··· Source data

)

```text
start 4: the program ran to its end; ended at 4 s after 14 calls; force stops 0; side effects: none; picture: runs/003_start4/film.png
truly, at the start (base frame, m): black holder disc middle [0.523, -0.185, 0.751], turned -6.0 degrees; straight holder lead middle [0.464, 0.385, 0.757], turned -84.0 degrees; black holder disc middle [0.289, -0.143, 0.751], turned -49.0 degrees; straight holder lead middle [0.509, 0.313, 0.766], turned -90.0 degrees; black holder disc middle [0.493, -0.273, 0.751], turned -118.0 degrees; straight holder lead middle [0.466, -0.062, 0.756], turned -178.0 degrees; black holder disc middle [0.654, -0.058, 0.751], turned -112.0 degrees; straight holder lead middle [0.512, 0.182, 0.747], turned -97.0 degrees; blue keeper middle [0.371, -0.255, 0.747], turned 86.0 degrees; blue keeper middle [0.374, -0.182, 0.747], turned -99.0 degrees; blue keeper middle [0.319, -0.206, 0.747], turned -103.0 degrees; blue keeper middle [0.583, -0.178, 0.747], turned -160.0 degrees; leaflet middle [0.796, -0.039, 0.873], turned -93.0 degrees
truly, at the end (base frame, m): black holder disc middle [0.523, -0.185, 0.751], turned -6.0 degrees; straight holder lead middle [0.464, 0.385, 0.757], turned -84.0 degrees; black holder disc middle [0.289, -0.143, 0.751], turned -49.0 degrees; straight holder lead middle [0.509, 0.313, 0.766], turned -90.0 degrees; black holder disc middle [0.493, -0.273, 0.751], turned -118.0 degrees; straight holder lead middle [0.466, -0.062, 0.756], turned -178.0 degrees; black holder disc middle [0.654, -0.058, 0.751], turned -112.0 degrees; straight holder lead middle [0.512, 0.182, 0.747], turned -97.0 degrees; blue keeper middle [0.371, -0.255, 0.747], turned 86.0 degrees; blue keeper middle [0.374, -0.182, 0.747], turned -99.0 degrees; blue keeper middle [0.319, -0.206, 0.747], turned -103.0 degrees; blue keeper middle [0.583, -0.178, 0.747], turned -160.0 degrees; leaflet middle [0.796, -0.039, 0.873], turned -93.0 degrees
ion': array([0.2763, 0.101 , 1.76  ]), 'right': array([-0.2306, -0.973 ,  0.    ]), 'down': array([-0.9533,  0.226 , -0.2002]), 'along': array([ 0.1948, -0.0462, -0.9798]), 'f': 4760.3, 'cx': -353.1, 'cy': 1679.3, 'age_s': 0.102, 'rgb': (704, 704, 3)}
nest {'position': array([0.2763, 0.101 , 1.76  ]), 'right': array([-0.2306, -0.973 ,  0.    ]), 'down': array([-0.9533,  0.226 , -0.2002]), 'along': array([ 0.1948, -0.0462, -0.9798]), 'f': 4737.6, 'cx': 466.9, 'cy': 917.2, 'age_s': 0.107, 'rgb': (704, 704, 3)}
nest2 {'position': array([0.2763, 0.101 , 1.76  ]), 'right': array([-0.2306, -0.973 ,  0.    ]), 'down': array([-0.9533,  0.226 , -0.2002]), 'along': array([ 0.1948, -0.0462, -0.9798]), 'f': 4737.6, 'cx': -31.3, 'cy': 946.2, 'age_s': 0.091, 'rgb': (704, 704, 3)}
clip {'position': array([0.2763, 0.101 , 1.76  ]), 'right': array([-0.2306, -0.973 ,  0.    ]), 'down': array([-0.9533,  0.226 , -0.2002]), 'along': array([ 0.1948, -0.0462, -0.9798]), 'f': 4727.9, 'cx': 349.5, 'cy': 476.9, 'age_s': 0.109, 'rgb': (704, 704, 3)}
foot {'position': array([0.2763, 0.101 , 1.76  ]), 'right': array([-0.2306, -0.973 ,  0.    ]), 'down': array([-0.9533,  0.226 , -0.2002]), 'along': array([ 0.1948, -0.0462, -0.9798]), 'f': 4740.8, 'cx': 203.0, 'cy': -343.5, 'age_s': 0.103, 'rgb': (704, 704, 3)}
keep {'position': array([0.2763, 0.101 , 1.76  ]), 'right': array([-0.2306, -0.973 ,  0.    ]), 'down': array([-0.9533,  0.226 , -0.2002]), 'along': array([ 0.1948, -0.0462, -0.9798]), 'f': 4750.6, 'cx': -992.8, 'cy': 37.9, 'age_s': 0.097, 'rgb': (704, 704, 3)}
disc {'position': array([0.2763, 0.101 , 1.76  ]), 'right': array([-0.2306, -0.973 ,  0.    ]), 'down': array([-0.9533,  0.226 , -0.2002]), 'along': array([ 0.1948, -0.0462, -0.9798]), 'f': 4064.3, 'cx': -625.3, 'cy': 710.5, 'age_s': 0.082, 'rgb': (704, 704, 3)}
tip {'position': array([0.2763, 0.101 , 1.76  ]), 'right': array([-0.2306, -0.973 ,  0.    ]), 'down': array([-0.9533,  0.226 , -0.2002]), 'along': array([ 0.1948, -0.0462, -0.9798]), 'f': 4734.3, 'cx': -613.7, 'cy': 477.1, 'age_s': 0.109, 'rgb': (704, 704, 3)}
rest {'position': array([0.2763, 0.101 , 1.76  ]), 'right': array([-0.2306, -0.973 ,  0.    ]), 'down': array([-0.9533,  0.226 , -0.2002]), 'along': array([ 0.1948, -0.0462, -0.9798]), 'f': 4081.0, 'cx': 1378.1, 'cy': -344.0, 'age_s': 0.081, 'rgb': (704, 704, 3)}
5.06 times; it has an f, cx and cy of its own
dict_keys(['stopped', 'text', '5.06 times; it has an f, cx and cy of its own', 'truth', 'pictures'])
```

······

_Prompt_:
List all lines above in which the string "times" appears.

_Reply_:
5.06 times; it has an f, cx and cy of its own
dict_keys(['stopped', 'text', '5.06 times; it has an f, cx and cy of its own', 'truth', 'pictures'])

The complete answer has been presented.